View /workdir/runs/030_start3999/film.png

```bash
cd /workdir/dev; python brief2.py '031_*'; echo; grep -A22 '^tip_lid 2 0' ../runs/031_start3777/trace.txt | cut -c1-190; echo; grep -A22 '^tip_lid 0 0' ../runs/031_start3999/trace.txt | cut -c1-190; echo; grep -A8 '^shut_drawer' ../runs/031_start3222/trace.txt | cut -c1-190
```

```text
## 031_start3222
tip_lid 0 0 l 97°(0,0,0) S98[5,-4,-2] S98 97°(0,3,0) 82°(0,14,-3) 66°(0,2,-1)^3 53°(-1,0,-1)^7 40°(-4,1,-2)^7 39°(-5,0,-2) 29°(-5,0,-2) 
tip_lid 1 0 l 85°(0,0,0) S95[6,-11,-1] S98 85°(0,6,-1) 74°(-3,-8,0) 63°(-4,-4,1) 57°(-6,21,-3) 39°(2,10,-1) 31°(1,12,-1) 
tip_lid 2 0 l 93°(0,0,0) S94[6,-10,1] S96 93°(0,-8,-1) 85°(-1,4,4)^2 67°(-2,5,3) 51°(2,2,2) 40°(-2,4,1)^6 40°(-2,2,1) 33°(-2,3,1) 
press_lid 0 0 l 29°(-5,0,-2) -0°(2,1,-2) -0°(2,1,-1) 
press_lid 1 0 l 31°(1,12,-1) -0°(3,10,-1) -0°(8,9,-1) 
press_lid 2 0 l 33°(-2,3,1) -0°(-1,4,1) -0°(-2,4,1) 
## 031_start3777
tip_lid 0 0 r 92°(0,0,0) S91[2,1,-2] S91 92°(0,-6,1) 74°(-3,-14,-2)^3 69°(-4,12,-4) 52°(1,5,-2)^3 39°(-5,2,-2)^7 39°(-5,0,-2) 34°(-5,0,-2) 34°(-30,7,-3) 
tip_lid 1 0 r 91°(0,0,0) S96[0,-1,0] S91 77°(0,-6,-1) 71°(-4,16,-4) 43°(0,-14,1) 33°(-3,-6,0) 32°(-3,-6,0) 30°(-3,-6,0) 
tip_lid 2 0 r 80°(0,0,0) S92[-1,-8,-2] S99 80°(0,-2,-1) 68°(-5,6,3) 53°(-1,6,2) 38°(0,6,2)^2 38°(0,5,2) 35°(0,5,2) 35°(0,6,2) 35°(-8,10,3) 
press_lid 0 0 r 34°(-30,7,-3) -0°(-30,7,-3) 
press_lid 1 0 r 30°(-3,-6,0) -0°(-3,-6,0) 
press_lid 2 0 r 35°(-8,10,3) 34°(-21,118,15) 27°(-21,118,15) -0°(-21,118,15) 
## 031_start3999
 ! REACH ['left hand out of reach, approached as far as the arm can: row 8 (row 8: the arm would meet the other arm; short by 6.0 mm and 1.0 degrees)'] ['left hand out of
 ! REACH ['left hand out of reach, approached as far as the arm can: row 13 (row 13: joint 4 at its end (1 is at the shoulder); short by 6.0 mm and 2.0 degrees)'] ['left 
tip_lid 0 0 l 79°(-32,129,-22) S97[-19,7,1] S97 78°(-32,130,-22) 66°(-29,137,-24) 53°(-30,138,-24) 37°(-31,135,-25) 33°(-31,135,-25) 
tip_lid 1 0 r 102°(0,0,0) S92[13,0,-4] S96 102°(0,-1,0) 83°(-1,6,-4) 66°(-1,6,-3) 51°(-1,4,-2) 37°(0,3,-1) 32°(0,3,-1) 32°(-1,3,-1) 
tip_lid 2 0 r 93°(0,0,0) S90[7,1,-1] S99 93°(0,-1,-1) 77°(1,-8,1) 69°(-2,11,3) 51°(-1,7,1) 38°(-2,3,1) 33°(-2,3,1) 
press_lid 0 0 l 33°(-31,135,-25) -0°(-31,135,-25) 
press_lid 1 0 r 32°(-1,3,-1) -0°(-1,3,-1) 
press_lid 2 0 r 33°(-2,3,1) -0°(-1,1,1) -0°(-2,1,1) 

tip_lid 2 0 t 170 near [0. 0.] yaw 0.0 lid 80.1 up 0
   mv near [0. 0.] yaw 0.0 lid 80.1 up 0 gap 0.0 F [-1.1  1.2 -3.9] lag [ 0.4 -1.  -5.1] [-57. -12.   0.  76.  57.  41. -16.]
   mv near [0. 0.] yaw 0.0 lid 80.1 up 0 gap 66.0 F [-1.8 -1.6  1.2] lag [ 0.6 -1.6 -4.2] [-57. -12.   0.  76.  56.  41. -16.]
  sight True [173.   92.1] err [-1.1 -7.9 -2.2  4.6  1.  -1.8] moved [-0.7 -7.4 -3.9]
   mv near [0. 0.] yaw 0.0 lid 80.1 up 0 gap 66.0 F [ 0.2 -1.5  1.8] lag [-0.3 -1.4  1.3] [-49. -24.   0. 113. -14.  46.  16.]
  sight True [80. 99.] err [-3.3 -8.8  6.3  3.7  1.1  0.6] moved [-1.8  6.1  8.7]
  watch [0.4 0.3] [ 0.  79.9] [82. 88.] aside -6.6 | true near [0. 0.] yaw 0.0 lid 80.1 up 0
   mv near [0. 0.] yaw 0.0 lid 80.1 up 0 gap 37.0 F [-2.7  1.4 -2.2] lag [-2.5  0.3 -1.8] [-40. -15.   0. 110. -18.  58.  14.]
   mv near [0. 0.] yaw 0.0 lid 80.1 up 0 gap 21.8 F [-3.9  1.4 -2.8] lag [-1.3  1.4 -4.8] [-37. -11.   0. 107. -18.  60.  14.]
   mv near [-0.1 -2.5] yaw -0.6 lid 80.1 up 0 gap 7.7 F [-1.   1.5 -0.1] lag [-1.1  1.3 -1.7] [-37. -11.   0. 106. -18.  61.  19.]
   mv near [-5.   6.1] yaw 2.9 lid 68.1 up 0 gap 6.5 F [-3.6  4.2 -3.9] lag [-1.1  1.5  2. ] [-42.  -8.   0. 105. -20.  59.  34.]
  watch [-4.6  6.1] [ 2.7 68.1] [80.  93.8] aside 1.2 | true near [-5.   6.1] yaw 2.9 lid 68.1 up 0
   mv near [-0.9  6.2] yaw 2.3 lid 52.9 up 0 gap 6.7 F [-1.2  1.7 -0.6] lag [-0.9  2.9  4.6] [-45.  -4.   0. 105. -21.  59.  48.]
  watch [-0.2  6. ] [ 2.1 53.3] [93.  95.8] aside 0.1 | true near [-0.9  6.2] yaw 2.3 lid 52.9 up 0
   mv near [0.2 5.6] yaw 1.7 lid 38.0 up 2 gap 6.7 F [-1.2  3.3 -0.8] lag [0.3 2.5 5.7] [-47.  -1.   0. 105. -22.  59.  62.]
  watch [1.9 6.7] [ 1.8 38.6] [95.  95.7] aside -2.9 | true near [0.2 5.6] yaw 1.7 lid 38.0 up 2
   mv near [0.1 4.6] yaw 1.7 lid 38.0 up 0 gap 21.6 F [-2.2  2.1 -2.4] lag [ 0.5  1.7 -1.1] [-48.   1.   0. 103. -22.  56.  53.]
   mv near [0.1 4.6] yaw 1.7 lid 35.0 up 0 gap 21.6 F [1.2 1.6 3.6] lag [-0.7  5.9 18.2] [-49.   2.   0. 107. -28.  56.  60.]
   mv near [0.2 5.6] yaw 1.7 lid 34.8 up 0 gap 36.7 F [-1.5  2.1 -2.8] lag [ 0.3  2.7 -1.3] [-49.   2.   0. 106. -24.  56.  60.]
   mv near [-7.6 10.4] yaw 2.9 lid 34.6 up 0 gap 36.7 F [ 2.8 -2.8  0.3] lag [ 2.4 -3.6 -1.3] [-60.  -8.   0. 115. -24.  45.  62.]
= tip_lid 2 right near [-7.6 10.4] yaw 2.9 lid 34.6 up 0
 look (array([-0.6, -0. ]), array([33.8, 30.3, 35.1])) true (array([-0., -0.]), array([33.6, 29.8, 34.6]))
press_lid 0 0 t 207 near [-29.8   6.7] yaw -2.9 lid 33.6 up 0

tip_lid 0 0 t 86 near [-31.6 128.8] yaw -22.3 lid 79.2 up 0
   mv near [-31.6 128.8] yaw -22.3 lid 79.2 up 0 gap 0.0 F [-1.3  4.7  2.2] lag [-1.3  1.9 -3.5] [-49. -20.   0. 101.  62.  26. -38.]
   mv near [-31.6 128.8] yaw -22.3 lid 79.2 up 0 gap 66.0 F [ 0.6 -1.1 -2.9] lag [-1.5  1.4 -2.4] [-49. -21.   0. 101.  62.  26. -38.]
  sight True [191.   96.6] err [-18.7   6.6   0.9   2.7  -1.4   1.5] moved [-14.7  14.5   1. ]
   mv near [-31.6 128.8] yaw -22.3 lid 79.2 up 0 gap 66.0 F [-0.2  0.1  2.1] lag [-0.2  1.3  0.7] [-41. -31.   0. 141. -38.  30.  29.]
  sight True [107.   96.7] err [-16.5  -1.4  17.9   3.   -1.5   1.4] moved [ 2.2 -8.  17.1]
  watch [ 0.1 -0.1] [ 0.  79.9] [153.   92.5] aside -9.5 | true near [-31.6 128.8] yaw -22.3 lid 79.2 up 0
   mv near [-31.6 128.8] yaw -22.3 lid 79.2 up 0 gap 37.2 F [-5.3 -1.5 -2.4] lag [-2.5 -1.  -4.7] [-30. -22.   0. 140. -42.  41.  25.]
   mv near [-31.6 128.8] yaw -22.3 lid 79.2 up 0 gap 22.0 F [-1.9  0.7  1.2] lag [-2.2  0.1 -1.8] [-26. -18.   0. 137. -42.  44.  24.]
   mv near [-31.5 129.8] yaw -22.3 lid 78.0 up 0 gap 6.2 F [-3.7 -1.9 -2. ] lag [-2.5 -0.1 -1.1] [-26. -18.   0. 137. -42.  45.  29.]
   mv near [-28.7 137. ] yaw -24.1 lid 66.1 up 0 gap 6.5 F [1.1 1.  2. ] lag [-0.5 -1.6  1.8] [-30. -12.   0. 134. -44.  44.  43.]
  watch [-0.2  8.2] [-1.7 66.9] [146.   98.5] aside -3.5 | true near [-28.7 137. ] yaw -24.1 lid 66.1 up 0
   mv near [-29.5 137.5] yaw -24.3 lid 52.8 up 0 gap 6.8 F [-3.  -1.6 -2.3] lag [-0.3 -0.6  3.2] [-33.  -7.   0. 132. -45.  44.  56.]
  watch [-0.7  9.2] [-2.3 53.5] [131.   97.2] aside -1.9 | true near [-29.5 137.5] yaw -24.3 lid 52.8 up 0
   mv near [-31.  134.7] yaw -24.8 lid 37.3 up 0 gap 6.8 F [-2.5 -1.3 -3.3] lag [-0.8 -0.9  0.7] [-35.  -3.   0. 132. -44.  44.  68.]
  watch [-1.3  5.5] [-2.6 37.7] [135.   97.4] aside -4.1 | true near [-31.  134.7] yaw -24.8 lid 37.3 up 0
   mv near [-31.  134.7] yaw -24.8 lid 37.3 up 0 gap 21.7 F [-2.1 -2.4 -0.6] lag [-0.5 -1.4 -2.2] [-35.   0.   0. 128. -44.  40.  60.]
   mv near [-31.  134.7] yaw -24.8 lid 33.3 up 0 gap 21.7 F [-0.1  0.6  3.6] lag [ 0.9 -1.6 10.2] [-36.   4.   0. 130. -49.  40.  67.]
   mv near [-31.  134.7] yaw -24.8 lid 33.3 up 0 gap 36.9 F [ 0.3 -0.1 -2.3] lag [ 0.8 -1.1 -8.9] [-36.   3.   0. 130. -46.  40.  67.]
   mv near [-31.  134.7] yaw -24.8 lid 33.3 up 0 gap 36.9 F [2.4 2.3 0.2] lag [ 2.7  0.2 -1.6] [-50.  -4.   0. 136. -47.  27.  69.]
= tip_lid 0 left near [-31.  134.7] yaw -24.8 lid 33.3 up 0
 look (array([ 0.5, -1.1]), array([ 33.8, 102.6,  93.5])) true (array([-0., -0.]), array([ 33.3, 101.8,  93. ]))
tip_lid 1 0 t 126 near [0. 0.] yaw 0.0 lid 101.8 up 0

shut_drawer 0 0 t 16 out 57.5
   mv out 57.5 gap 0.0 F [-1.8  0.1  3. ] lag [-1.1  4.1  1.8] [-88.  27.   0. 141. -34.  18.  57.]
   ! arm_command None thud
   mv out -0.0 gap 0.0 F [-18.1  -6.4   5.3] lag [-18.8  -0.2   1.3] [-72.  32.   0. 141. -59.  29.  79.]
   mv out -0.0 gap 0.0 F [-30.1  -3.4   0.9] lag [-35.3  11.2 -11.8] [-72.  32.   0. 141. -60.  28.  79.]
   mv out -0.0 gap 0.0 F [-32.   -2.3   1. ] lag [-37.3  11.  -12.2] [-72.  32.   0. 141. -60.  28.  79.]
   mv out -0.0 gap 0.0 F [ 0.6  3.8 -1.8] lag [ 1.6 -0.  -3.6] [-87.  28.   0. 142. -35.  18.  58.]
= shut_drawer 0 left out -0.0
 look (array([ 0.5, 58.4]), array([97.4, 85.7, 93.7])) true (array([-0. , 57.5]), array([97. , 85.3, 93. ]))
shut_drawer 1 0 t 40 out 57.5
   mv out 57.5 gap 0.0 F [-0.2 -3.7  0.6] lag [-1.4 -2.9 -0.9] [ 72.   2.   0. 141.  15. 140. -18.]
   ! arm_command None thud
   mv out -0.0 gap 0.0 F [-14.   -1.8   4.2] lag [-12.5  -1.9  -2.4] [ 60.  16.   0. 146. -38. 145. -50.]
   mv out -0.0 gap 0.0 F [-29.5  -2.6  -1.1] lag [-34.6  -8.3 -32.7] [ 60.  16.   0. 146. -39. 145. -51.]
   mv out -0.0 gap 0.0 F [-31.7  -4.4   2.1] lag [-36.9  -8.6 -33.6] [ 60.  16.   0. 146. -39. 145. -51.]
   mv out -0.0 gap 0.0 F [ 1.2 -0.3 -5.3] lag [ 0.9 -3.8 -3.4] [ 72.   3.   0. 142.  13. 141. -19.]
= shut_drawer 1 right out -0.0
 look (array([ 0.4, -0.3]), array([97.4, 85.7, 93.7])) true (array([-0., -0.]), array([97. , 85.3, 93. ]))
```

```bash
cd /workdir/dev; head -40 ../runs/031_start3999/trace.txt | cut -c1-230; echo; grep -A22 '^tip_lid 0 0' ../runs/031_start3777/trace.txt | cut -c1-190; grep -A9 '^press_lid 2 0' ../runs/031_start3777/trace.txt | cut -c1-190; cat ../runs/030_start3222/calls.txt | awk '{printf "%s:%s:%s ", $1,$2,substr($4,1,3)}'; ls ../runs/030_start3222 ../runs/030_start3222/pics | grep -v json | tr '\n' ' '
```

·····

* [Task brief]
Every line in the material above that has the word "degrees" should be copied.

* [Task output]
 ! REACH ['left hand out of reach, approached as far as the arm can: row 8 (row 8: the arm would meet the other arm; short by 6.0 mm and 1.0 degrees)'] ['left hand out of
 ! REACH ['left hand out of reach, approached as far as the arm can: row 13 (row 13: joint 4 at its end (1 is at the shoulder); short by 6.0 mm and 2.0 degrees)'] ['left 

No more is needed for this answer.